(608e) Collateral Fitness Effects of Mutations

Mutations act as a driving force of evolution by providing the genetic variation upon which selective pressures act. A mutation to a protein can result in positive, negative, or neutral effects on fitness, with fitness being defined as a measure of an organism’s ability to survive and reproduce. Fitness effects can derive from the altered ability of a protein to fulfill it physiological function, which we refer to as primary fitness effects. Surprisingly, a protein’s functional significance plays only a minor role in determining protein evolutionary rates. Here, we reveal the importance of collateral fitness effects of mutations, which we define as effects that do not result from changes to the protein’s ability to perform its physiological function. We constructed a library of all single-codon missense mutations in the Escherichia coli TEM-1 antibiotic resistance gene.
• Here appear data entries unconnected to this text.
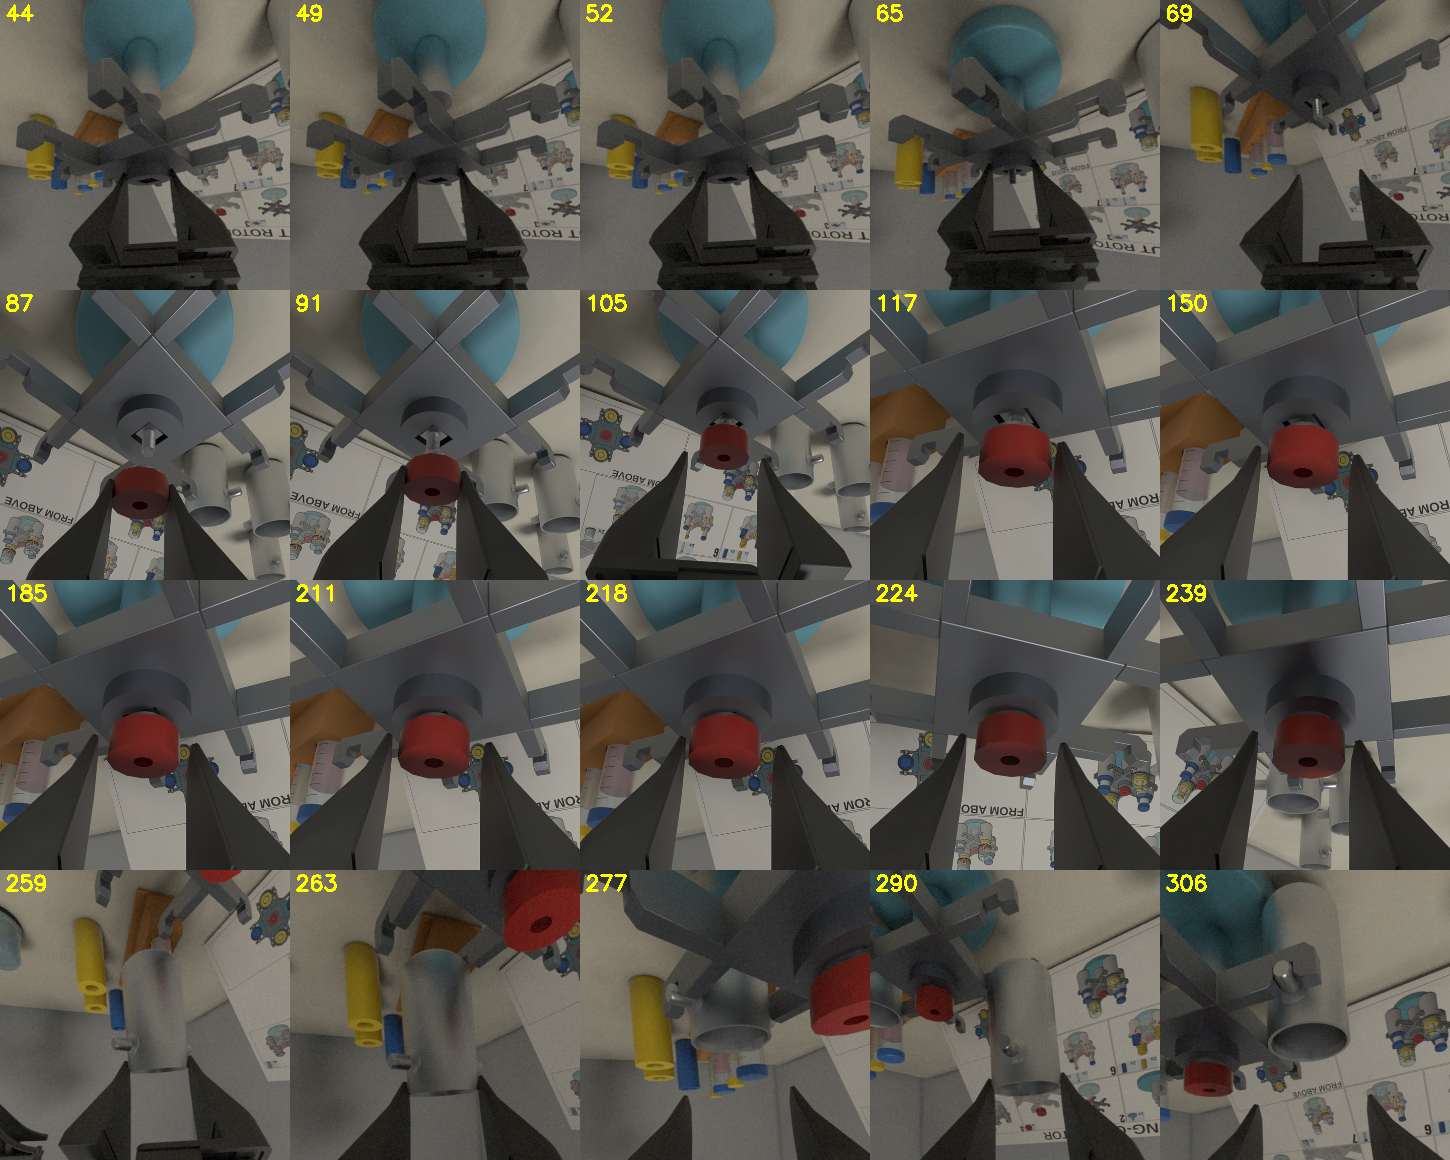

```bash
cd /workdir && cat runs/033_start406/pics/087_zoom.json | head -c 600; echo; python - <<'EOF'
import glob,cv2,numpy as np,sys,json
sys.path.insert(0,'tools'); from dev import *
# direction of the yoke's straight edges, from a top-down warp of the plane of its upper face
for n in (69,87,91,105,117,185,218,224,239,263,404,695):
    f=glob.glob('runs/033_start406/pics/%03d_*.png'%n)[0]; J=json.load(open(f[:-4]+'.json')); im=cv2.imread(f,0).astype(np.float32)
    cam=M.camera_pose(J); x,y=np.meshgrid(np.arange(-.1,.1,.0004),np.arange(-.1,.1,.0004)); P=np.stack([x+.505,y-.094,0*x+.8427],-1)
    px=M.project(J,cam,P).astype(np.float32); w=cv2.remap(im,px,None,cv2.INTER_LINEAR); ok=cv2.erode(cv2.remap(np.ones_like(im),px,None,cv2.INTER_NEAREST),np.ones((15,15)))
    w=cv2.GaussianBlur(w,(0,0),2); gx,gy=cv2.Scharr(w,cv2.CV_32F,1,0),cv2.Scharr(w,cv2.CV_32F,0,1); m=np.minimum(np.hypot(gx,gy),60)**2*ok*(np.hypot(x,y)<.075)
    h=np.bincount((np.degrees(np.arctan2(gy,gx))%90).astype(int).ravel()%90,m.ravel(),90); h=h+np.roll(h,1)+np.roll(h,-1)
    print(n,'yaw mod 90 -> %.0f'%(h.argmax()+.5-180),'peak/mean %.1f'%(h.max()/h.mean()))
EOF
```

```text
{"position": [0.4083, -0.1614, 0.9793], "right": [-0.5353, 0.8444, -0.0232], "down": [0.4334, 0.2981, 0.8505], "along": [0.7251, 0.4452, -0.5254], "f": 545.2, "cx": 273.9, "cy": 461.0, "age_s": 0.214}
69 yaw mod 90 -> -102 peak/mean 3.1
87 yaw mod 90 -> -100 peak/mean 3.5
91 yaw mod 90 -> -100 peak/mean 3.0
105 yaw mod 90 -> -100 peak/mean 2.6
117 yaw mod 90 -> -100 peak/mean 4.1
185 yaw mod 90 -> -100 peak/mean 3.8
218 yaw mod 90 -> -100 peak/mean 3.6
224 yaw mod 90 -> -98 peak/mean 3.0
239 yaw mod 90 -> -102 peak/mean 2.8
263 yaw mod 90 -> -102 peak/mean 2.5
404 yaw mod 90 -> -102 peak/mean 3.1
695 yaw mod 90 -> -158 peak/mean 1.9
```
We used deep mutational scanning to comprehensively measure the collateral fitness effects of these mutations during growth competition experiments in the absence of antibiotic. We found that over 42% of all missense mutations were deleterious to growth rate in the absence of antibiotic. Deleterious mutations caused improper post-translational processing, incorrect disulfide-bond formation, protein aggregation and changes in gene expression. Collateral fitness effects have implications for directed evolution, as variants with improved specific activity but deleterious collateral fitness effects may be lost during selection. High-throughput in vivo screening experiments that seek to quantify the effects of mutations on protein function might be misled by not considering the impact of collateral fitness effects. By identifying the frequency, magnitude, and mechanisms of collateral fitness effects, we can understand their role in genetic selection and the shaping of protein evolutionary pathways.